Graeme Innes condemns NT intervention

August 12, 2011
Issue 

“Looking at racism and denial in Australia — do we have zero tolerance, or is it zero acknowledgement of racism?”

Race Discrimination Commissioner Graeme Innes asked this question in an August 9 address to the National Press Club in Canberra.

While he referred to numerous instances of anti-migrant racism, including racism in sport, Australia’s appalling treatment of refugees, vilification on the basis of cultural dress and employment discrimination, he singled out the violent attacks against Indian and other international students, and the official denial that these were racist.

But the main focus of his address was racism against Indigenous Australians and how this has worsened under the Northern Territory intervention.

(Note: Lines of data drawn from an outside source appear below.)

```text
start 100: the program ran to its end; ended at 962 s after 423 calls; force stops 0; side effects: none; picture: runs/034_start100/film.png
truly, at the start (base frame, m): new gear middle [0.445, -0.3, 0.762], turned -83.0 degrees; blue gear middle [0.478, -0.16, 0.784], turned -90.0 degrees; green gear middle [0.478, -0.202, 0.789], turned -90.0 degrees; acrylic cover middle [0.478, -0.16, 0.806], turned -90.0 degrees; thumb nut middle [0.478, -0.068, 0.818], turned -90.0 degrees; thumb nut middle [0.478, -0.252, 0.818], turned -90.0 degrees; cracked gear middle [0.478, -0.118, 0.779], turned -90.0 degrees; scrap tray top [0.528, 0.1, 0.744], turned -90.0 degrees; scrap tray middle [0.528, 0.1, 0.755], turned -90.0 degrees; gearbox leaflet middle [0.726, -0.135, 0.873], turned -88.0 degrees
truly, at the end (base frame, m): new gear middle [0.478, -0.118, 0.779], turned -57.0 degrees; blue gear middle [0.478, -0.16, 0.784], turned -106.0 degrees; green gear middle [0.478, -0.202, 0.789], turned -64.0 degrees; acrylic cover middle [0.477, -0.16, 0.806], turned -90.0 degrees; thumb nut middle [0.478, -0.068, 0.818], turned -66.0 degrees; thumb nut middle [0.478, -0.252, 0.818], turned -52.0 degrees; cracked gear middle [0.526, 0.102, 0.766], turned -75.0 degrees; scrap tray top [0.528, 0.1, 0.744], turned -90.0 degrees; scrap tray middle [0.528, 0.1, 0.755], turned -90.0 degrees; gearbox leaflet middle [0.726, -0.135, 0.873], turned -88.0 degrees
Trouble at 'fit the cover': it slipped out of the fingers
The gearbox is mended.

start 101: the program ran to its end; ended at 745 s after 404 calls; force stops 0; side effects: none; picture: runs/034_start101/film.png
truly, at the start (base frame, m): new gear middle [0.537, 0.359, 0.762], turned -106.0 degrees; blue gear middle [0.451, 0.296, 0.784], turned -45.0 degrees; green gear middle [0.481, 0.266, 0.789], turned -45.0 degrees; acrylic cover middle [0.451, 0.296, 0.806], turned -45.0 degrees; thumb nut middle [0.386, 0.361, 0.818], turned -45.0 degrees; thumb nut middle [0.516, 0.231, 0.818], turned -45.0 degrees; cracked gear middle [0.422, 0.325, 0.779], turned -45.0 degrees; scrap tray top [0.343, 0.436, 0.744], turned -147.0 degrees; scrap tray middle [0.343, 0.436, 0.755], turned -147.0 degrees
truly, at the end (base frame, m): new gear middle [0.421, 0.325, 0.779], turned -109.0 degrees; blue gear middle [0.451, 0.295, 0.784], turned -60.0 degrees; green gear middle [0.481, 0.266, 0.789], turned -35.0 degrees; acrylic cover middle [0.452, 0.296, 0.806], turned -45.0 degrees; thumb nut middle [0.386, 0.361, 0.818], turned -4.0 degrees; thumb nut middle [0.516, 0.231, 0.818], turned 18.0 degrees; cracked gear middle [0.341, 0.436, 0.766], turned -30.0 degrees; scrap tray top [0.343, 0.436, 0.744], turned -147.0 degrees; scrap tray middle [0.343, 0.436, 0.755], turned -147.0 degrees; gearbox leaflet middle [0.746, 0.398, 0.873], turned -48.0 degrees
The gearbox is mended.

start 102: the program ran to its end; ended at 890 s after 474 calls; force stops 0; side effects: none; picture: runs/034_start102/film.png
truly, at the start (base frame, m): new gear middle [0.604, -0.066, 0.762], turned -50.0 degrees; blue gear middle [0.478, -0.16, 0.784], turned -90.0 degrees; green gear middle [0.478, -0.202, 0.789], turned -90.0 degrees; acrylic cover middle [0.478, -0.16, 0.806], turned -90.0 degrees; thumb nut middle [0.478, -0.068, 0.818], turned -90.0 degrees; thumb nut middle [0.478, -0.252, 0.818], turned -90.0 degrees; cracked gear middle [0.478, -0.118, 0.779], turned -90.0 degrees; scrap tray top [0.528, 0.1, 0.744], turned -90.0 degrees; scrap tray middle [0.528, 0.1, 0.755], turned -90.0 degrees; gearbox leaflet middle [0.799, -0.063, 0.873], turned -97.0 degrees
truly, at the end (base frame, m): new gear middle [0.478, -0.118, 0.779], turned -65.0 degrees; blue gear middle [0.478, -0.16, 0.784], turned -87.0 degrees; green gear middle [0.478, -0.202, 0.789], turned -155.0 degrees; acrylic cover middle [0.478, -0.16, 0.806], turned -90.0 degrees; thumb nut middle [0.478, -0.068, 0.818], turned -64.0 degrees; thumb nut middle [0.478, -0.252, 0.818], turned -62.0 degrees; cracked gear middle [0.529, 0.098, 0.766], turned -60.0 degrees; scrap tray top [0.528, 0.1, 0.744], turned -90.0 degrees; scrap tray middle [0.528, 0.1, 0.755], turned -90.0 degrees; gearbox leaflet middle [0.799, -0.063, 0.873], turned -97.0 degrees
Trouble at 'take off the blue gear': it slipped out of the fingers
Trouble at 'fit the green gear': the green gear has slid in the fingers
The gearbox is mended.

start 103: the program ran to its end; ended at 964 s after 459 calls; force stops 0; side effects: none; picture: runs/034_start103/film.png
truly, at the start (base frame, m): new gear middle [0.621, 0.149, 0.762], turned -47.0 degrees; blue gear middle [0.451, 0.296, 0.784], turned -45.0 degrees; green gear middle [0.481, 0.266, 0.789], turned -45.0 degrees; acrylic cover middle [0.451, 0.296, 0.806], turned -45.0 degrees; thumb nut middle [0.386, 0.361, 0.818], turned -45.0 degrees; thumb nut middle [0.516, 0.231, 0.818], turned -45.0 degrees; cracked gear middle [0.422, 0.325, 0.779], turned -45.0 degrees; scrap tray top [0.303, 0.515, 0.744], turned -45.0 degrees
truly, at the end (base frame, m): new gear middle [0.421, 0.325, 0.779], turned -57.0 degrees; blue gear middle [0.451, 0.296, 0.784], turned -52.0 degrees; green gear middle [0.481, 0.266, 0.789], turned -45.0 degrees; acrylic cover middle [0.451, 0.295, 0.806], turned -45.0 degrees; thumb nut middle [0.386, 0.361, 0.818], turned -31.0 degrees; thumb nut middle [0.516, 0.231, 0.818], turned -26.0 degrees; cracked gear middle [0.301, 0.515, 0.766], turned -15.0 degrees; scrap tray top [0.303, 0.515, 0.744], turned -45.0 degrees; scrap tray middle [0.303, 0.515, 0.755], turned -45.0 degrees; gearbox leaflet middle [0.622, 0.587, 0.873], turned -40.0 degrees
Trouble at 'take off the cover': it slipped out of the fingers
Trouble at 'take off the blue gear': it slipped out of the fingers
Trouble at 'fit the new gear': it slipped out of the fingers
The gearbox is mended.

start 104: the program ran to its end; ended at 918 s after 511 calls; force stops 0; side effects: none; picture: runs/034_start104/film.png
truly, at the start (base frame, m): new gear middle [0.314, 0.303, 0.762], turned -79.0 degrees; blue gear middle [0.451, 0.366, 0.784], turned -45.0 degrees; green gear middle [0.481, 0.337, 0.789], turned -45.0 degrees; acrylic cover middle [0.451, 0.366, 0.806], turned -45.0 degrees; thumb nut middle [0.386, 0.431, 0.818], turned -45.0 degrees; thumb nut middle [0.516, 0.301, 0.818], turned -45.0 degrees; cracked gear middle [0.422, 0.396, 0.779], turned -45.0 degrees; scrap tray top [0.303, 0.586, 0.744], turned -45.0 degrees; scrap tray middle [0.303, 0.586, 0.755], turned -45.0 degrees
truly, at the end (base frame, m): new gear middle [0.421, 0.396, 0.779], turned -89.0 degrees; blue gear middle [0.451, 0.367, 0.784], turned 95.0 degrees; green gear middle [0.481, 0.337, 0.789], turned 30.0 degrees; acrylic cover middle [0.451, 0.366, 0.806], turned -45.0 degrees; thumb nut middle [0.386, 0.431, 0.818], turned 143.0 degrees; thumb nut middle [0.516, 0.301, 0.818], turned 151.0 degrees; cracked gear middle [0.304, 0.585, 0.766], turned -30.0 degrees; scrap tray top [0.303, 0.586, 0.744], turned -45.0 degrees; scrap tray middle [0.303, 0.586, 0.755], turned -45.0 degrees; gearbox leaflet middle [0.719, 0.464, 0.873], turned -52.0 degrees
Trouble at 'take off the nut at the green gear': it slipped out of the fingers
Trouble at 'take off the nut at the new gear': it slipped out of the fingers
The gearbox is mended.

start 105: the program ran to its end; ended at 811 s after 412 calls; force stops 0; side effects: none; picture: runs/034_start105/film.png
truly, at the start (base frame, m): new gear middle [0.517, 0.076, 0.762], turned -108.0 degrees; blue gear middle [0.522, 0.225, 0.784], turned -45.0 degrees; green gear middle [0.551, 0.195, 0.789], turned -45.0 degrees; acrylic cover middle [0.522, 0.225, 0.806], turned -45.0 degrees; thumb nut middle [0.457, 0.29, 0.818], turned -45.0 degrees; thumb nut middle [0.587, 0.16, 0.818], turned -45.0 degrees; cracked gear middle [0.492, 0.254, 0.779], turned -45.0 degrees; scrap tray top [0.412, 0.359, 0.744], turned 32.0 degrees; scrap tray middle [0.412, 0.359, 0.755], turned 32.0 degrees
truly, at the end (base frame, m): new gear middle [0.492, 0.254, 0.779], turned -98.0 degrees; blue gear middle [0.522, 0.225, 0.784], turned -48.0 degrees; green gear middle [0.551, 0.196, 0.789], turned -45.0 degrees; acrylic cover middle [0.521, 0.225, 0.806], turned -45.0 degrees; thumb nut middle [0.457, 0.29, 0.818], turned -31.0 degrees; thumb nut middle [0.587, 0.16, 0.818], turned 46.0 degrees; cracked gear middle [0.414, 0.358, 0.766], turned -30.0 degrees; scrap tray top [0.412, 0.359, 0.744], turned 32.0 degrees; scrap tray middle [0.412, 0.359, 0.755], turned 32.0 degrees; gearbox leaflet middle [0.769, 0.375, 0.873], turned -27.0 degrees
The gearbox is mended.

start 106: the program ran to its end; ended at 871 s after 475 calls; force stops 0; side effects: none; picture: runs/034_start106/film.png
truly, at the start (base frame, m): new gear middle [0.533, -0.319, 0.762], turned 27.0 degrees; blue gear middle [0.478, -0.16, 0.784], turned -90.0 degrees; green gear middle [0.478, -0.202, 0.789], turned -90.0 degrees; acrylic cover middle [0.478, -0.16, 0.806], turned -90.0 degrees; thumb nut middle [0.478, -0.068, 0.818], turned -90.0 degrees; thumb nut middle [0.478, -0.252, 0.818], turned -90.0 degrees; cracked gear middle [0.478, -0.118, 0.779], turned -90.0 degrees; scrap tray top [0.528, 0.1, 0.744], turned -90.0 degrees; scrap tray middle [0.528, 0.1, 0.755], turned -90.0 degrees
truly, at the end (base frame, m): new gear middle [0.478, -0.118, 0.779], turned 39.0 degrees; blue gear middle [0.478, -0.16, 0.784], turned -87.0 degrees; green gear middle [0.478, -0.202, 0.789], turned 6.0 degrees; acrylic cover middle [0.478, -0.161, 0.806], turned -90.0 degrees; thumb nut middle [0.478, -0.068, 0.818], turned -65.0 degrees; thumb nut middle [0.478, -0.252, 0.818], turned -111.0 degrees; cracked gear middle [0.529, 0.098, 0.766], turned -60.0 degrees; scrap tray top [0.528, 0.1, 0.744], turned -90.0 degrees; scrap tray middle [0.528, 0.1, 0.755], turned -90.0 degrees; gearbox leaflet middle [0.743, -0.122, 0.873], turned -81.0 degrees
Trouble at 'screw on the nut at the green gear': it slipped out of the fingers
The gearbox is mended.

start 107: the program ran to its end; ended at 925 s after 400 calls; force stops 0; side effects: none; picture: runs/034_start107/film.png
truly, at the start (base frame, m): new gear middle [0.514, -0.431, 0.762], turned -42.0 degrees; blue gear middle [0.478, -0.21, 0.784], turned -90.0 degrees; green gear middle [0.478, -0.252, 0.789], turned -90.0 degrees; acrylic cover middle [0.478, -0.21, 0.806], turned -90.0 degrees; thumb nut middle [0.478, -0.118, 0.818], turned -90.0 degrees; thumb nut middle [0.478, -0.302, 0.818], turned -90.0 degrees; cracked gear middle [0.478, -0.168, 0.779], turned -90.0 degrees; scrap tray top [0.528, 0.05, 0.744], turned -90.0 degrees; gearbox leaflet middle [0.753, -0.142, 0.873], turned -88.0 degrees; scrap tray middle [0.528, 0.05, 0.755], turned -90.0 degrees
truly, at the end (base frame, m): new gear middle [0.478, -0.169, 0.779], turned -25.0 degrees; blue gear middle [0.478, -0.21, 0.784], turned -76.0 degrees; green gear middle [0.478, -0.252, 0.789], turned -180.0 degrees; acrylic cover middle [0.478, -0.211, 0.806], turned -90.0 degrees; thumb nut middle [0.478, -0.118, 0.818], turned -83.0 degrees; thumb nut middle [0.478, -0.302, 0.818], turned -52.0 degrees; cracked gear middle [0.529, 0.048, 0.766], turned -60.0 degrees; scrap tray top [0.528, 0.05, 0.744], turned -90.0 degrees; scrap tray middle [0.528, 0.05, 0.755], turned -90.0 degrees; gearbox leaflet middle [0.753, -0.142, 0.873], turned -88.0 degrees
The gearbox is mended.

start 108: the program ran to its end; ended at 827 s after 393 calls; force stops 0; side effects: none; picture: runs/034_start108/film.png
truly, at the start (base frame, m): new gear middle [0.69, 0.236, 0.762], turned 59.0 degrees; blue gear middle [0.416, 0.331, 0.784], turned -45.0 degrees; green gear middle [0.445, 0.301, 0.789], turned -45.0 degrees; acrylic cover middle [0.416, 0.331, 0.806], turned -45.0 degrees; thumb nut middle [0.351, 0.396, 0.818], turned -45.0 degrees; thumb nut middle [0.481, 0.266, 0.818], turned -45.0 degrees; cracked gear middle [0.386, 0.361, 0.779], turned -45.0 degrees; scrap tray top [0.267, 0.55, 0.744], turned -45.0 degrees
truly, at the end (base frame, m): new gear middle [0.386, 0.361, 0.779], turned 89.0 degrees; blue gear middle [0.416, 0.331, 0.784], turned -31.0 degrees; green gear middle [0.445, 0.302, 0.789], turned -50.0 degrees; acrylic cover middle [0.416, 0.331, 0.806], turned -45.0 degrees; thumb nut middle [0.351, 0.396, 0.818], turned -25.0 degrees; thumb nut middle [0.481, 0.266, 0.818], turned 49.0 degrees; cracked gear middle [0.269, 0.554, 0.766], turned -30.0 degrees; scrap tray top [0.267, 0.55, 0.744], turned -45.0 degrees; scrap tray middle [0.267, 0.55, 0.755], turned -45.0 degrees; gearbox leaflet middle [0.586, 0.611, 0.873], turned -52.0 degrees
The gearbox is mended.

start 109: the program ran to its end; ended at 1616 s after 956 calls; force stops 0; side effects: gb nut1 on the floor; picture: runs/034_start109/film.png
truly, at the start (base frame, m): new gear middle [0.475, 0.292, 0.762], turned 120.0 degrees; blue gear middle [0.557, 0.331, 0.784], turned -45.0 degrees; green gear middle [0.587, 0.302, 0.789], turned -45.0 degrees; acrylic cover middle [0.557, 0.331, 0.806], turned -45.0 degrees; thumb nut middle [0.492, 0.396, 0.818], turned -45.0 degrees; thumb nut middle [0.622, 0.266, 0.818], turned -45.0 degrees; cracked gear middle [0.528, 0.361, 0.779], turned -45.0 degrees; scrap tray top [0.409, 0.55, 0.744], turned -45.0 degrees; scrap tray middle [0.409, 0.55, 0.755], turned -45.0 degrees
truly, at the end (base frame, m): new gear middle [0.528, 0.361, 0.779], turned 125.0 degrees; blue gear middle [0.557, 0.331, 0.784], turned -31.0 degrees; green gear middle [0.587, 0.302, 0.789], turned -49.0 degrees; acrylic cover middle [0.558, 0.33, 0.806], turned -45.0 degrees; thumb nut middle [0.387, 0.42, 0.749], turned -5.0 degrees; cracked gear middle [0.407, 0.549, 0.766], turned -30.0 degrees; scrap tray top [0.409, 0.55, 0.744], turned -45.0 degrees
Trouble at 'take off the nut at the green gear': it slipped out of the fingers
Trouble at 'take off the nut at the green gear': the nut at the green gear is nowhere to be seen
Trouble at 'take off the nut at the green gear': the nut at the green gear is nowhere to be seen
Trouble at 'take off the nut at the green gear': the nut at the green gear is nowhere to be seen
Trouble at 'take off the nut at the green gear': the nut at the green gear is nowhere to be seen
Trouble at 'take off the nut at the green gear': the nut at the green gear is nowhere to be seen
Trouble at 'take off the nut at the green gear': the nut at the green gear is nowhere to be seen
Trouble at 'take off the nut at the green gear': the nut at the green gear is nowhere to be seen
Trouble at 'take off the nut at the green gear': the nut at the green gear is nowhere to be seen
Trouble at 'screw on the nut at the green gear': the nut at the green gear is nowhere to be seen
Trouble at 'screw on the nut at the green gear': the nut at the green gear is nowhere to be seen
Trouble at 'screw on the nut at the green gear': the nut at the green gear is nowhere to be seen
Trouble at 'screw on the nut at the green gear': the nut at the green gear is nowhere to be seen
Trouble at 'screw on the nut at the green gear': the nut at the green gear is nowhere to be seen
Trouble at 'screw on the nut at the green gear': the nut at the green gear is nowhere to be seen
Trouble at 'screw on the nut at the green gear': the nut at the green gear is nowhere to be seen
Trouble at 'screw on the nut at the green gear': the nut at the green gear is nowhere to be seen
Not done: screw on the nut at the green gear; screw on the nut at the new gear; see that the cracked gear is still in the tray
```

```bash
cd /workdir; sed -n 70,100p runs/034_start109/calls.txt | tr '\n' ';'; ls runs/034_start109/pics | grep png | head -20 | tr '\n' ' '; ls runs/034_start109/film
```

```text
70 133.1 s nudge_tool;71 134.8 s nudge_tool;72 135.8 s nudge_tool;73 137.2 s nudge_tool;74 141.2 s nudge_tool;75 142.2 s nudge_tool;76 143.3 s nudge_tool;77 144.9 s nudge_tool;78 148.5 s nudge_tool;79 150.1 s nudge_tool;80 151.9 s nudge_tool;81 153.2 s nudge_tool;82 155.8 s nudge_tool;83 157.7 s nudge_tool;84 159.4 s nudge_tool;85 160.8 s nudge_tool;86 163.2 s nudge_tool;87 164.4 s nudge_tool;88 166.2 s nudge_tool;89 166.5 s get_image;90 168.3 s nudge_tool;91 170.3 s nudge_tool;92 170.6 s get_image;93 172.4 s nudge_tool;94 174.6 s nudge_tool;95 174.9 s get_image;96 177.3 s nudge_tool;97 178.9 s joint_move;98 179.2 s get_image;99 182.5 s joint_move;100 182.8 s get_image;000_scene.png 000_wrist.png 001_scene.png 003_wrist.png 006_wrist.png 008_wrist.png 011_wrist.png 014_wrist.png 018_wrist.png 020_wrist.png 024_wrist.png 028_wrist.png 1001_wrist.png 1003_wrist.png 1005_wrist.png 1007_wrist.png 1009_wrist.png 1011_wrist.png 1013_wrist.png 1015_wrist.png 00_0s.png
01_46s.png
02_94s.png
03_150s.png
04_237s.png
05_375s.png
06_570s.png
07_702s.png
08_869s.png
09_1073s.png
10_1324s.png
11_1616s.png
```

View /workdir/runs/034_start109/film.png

“The Northern Territory Emergency Response legislation — all five Bills and 480 pages of it — contained far reaching measures, including suspension of the Racial Discrimination Act … I don't accept that to take the urgent action required, it was necessary to discriminate on the basis of race.



“The entire legislative process — including a Senate inquiry — took ten days. This was a scandalously abbreviated parliamentary process. And remember, there was no Aboriginal representative in parliament at the time.

“So, was the intervention racist?

“The UN Committee thinks so. The UN Special Rapporteur thinks so. Most importantly, many of the people living under the intervention think so.

“Zero tolerance … or zero acknowledgement?

“Throughout my term, I’ve been concerned about the use, or misuse, of the special measures provision of the [Racial Dicrimination Act]. Because delivering standard services to Aboriginal communities, that are available to all other Australian citizens, cannot be properly considered as special measures.”

Mayor of Barkly Shire Rosalie Kunoth-Monks, who achieved world-wide recognition as the 14-year-old star of the 1955 movie Jedda, also condemned the intervention, particularly the government’s efforts to close more than 500 Indigenous remote communities and outstations by resourcing just 21 “growth towns”.

“We disagree with being herded by the army into the big centres,” she said on August 9 in Canberra, where she launched an Amnesty International report that advocates Indigenous people’s rights to remain on their homelands.